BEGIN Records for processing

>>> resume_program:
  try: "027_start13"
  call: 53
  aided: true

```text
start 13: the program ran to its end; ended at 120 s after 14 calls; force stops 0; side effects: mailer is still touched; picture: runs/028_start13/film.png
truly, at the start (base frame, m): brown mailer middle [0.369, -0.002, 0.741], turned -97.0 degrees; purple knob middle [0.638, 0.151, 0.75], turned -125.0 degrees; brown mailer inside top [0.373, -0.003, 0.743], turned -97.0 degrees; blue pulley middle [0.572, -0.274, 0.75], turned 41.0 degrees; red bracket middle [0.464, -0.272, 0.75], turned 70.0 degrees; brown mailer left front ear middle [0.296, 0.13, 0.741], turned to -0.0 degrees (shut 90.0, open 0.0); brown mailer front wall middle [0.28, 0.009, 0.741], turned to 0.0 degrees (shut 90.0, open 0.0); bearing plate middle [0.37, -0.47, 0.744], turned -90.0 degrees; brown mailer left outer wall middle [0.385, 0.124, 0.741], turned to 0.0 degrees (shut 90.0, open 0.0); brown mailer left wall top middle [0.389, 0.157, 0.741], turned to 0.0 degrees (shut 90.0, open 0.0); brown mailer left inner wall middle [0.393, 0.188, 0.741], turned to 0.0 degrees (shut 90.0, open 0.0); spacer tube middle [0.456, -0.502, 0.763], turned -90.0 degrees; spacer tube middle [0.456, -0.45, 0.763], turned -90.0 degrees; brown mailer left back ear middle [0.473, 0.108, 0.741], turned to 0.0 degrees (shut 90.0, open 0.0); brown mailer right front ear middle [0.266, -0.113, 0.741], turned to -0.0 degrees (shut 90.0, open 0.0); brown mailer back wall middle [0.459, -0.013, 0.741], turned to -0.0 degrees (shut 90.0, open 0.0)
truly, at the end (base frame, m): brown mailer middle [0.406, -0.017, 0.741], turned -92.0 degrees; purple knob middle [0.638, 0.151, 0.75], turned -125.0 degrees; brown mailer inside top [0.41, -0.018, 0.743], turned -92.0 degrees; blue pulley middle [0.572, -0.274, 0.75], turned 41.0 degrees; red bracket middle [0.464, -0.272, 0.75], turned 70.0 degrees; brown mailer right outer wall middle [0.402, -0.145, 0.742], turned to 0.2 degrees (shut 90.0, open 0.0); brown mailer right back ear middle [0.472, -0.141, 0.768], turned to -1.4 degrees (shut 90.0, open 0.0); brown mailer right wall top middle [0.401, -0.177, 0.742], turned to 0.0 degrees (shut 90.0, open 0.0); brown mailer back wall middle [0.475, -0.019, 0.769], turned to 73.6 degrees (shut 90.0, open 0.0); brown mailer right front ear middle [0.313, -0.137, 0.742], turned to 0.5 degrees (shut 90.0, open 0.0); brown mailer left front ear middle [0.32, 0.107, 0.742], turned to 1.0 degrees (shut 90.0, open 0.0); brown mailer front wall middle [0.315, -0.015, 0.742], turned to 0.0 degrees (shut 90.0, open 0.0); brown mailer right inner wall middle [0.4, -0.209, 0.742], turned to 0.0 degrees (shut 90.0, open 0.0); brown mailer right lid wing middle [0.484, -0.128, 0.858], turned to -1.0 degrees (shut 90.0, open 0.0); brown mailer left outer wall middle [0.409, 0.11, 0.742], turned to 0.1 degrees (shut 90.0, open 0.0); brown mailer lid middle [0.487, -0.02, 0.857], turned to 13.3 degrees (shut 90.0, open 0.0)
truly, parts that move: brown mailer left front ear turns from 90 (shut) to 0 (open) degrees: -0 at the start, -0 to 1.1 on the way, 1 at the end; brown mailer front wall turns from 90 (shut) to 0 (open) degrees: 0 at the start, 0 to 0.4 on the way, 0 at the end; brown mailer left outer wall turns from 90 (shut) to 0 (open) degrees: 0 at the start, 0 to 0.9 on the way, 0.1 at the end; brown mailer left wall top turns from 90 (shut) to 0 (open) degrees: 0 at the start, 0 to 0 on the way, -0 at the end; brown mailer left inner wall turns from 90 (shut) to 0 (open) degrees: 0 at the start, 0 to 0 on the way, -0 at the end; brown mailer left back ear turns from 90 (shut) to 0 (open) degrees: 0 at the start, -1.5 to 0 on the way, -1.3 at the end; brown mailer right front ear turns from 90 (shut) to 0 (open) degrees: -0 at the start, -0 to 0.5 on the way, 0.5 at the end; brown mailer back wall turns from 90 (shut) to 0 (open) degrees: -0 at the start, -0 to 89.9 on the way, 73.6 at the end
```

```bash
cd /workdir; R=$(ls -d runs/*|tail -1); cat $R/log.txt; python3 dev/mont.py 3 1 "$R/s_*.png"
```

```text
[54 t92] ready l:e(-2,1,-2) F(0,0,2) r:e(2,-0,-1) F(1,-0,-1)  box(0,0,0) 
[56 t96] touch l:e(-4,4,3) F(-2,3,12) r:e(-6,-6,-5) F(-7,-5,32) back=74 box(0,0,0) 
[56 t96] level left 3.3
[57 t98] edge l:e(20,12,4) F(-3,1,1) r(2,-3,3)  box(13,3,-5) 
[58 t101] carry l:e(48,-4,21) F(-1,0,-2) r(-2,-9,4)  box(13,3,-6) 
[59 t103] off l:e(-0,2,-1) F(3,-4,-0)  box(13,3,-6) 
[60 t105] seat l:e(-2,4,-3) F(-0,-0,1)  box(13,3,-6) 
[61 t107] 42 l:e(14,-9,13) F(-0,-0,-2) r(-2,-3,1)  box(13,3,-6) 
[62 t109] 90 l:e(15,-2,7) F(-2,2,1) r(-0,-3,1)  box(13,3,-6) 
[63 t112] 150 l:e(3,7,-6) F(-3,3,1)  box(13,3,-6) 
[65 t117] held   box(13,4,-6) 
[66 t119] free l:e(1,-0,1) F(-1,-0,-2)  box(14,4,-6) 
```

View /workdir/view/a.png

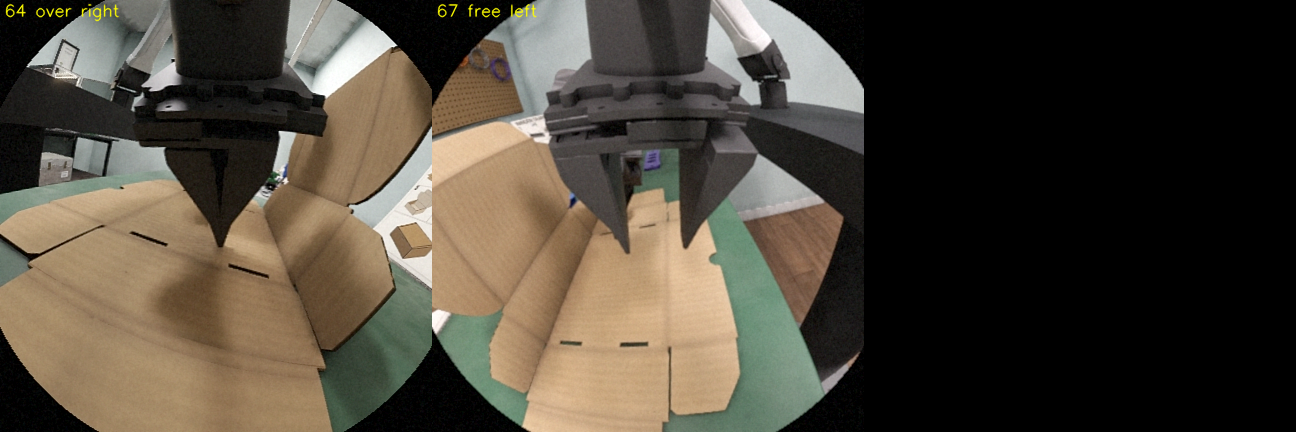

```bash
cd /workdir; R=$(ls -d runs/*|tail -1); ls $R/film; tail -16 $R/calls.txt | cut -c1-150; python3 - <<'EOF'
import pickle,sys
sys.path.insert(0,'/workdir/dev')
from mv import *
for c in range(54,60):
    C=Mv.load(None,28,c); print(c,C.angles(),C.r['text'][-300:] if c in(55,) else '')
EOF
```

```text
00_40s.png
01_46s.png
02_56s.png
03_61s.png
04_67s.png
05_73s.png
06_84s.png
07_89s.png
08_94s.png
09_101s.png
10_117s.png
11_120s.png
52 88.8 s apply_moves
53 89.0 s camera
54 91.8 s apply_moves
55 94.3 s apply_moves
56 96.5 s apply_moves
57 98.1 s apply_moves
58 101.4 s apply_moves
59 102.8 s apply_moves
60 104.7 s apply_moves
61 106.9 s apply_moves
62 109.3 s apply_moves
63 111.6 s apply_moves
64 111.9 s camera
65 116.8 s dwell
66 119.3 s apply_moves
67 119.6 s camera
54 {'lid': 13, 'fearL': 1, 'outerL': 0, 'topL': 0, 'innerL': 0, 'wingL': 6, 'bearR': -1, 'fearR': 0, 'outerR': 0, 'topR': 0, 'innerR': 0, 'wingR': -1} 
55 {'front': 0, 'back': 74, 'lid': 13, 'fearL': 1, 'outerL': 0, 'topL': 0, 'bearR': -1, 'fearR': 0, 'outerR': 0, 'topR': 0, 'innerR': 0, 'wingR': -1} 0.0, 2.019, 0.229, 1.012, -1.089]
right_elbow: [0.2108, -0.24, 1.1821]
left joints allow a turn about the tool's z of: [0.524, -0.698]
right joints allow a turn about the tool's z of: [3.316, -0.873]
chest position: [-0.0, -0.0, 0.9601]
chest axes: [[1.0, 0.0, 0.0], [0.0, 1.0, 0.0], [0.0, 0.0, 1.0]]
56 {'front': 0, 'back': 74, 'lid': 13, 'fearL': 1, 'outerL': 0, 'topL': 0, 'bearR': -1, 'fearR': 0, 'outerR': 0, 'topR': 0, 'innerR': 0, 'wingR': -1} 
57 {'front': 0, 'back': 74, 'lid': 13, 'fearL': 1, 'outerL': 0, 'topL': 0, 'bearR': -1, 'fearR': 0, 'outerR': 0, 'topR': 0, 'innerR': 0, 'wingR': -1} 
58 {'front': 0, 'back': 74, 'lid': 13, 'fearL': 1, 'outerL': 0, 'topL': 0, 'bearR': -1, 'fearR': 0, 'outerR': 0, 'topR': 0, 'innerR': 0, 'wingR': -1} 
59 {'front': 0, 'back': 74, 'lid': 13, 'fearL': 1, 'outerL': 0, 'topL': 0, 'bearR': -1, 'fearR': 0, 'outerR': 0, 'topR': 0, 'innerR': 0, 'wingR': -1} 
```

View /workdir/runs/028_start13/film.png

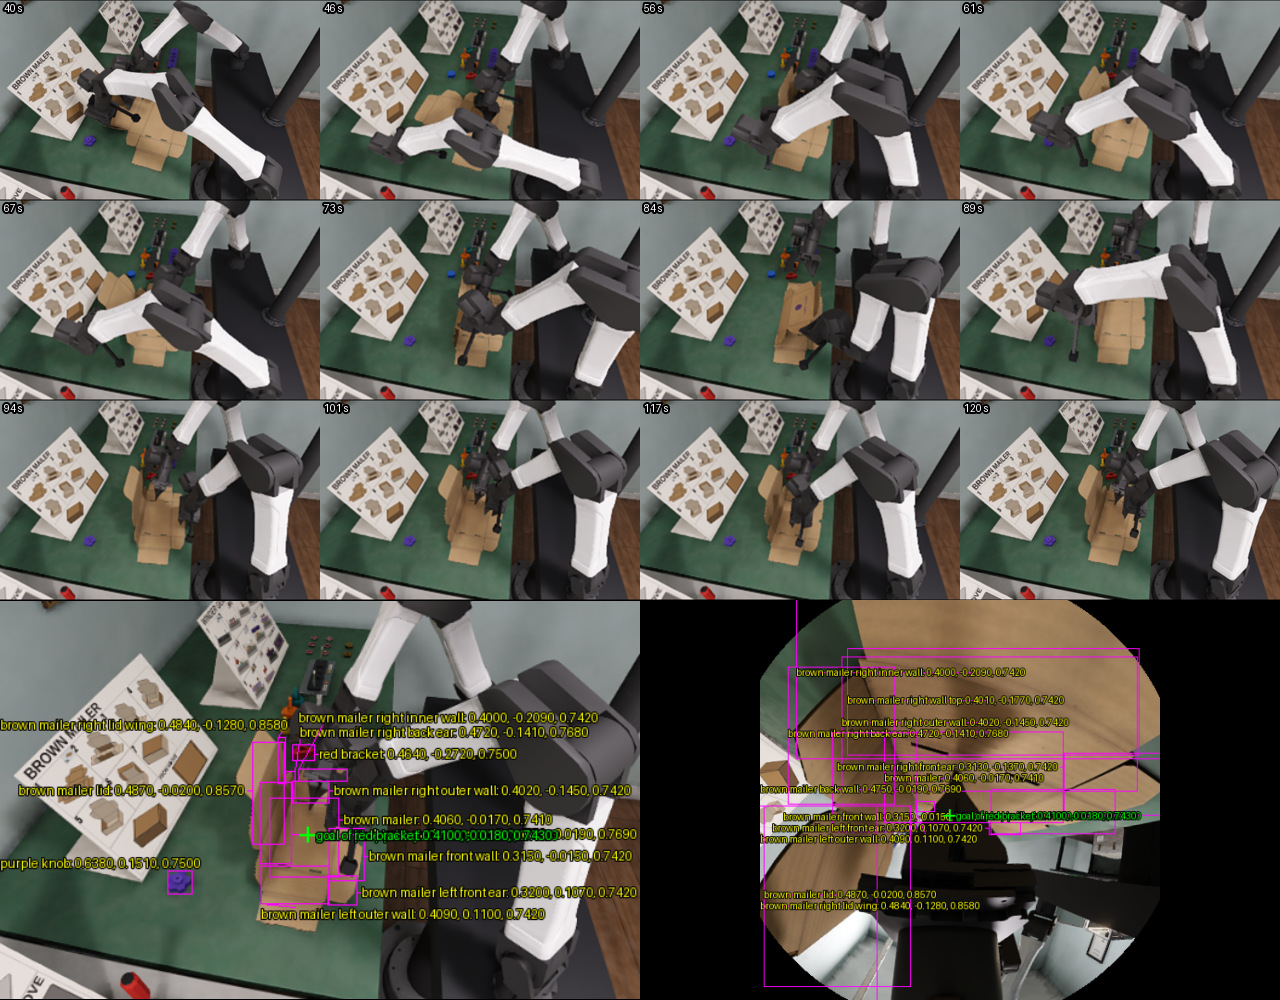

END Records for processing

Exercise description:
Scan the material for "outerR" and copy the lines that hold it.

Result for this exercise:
54 {'lid': 13, 'fearL': 1, 'outerL': 0, 'topL': 0, 'innerL': 0, 'wingL': 6, 'bearR': -1, 'fearR': 0, 'outerR': 0, 'topR': 0, 'innerR': 0, 'wingR': -1} 
55 {'front': 0, 'back': 74, 'lid': 13, 'fearL': 1, 'outerL': 0, 'topL': 0, 'bearR': -1, 'fearR': 0, 'outerR': 0, 'topR': 0, 'innerR': 0, 'wingR': -1} 0.0, 2.019, 0.229, 1.012, -1.089]
56 {'front': 0, 'back': 74, 'lid': 13, 'fearL': 1, 'outerL': 0, 'topL': 0, 'bearR': -1, 'fearR': 0, 'outerR': 0, 'topR': 0, 'innerR': 0, 'wingR': -1} 
57 {'front': 0, 'back': 74, 'lid': 13, 'fearL': 1, 'outerL': 0, 'topL': 0, 'bearR': -1, 'fearR': 0, 'outerR': 0, 'topR': 0, 'innerR': 0, 'wingR': -1} 
58 {'front': 0, 'back': 74, 'lid': 13, 'fearL': 1, 'outerL': 0, 'topL': 0, 'bearR': -1, 'fearR': 0, 'outerR': 0, 'topR': 0, 'innerR': 0, 'wingR': -1} 
59 {'front': 0, 'back': 74, 'lid': 13, 'fearL': 1, 'outerL': 0, 'topL': 0, 'bearR': -1, 'fearR': 0, 'outerR': 0, 'topR': 0, 'innerR': 0, 'wingR': -1} 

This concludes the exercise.